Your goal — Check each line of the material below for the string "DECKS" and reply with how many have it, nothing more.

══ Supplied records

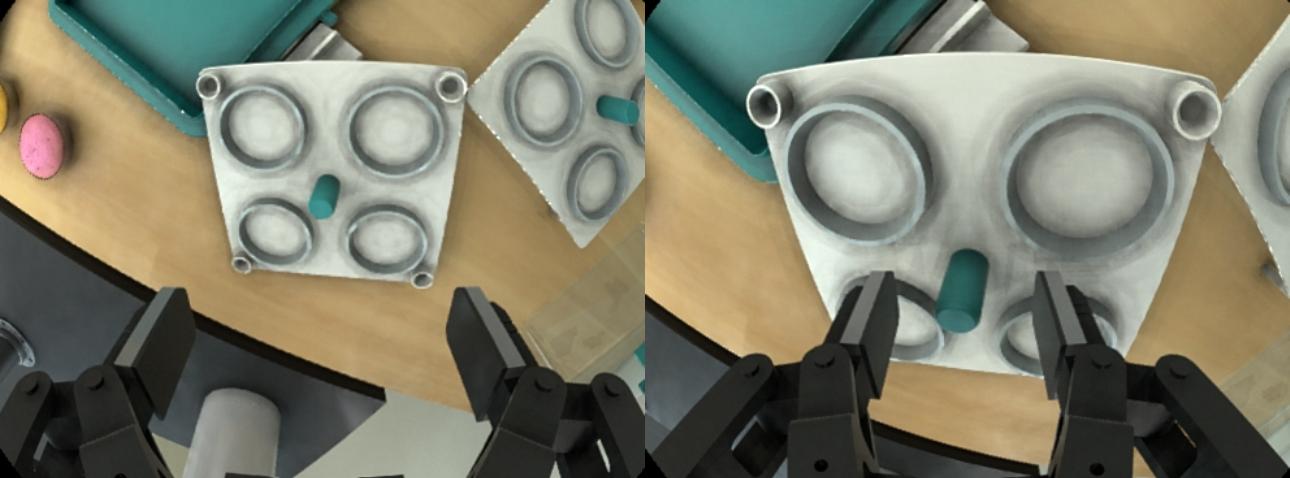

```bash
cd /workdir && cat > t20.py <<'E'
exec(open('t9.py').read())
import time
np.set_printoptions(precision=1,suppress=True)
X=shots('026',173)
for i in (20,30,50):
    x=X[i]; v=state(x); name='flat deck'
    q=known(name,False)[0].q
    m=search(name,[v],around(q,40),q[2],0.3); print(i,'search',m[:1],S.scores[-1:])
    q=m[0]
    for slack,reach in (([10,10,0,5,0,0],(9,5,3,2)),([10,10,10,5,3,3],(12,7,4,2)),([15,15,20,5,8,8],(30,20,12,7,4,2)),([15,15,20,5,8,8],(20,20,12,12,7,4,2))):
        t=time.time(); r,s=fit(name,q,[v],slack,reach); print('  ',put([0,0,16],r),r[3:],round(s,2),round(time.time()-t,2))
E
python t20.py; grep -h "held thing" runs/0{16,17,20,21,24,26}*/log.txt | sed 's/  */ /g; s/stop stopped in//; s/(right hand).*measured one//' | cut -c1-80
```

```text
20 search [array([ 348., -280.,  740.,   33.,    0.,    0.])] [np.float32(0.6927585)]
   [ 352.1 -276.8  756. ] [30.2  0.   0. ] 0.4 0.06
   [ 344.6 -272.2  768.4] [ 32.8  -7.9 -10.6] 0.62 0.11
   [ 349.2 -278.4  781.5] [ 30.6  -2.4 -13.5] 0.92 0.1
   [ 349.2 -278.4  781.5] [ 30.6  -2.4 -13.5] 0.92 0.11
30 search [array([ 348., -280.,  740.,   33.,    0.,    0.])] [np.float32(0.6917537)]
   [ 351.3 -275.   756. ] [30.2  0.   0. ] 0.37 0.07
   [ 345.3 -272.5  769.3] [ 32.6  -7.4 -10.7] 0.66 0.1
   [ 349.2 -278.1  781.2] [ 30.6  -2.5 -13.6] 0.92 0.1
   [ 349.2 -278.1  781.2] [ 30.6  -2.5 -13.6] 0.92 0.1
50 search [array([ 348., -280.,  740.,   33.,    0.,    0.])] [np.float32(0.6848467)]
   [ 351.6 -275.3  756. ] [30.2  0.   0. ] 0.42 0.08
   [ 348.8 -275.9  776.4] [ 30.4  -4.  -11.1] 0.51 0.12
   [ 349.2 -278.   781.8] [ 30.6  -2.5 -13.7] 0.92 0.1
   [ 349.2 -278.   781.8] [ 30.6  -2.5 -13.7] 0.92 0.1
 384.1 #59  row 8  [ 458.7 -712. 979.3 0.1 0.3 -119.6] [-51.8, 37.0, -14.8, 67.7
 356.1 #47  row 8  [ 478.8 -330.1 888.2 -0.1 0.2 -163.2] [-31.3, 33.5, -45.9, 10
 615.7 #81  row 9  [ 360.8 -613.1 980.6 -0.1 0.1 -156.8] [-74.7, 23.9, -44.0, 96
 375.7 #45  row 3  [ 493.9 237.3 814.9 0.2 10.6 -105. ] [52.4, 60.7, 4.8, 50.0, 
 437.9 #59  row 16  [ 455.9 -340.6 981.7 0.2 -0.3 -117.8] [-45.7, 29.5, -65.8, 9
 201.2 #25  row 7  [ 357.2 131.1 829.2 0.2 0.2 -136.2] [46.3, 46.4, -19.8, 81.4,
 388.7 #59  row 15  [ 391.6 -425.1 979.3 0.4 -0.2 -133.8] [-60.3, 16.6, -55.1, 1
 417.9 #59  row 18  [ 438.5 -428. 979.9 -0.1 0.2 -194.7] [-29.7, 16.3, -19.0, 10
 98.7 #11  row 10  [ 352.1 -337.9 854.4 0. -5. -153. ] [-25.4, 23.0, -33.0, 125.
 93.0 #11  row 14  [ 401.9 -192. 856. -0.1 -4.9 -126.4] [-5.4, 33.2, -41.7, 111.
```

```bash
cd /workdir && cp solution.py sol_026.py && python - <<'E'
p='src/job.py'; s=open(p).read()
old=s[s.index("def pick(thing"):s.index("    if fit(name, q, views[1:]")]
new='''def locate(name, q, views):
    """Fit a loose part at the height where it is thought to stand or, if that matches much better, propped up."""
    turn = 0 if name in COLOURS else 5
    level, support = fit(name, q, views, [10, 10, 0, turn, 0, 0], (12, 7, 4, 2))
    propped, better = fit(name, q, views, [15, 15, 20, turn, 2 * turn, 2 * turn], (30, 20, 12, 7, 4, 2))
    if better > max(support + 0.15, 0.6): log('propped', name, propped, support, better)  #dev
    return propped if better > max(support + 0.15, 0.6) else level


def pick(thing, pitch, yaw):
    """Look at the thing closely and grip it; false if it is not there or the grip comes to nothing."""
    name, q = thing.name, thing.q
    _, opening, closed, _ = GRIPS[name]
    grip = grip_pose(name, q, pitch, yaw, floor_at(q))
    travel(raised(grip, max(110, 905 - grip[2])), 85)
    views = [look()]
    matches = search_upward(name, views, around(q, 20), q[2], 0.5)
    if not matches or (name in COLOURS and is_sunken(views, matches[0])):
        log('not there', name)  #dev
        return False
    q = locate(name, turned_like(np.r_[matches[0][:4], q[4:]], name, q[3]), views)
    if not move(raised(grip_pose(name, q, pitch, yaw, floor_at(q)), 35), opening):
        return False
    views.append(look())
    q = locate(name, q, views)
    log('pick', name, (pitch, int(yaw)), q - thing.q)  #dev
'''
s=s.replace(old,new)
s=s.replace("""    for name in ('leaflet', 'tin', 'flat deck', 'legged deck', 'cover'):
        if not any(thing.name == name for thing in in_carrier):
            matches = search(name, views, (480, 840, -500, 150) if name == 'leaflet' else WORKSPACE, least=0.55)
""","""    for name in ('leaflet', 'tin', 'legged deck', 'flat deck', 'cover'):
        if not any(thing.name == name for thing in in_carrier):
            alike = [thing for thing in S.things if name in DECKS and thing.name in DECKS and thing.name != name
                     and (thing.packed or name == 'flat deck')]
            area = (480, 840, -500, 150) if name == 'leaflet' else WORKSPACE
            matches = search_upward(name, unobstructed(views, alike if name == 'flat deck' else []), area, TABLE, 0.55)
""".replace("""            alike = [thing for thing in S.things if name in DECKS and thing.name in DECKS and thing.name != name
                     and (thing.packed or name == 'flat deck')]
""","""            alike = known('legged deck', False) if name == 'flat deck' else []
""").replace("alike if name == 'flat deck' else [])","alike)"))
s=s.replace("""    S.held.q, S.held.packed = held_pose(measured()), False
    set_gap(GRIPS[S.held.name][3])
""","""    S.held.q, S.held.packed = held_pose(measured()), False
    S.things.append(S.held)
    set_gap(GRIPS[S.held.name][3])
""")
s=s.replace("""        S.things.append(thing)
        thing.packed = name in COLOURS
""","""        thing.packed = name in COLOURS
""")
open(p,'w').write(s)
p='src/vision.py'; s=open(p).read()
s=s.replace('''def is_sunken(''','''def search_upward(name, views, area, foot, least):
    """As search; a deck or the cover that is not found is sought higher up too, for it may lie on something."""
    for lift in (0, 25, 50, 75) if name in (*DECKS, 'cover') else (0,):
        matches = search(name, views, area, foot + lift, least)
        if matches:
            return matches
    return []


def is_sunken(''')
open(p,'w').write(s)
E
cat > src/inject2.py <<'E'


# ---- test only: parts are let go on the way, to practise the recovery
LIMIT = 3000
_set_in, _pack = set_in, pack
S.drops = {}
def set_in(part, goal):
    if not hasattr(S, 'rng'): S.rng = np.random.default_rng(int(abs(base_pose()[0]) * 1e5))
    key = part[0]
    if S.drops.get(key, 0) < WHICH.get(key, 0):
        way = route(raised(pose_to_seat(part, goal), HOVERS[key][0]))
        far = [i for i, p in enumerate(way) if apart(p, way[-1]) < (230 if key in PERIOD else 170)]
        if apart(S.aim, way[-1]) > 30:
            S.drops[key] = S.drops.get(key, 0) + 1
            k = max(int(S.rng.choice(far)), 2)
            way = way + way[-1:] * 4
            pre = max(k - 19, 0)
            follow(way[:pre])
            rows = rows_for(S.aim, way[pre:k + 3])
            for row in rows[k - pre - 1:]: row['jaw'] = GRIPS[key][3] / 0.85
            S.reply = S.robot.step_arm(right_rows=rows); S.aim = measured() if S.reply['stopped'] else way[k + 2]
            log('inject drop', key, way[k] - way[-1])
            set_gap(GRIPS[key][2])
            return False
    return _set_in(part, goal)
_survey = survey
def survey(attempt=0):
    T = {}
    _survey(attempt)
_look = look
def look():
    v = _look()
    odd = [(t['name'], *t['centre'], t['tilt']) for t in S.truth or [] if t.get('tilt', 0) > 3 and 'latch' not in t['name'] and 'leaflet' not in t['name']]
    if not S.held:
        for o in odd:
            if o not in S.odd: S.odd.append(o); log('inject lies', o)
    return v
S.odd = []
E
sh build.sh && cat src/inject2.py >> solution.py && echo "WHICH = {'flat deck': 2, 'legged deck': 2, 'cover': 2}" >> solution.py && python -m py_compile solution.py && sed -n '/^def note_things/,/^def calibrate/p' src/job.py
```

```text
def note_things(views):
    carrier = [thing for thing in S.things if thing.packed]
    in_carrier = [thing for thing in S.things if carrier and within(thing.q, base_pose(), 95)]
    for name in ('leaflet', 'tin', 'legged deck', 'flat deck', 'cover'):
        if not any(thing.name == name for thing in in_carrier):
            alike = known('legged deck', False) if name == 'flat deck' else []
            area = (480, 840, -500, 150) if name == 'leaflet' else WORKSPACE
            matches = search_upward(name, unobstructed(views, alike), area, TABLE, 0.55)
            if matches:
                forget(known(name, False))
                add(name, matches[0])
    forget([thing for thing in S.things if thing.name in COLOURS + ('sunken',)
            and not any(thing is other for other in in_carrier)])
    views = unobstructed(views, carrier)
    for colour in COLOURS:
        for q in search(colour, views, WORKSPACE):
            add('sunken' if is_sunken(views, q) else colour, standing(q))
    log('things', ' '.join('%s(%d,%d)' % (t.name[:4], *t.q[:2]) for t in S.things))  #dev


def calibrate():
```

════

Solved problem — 3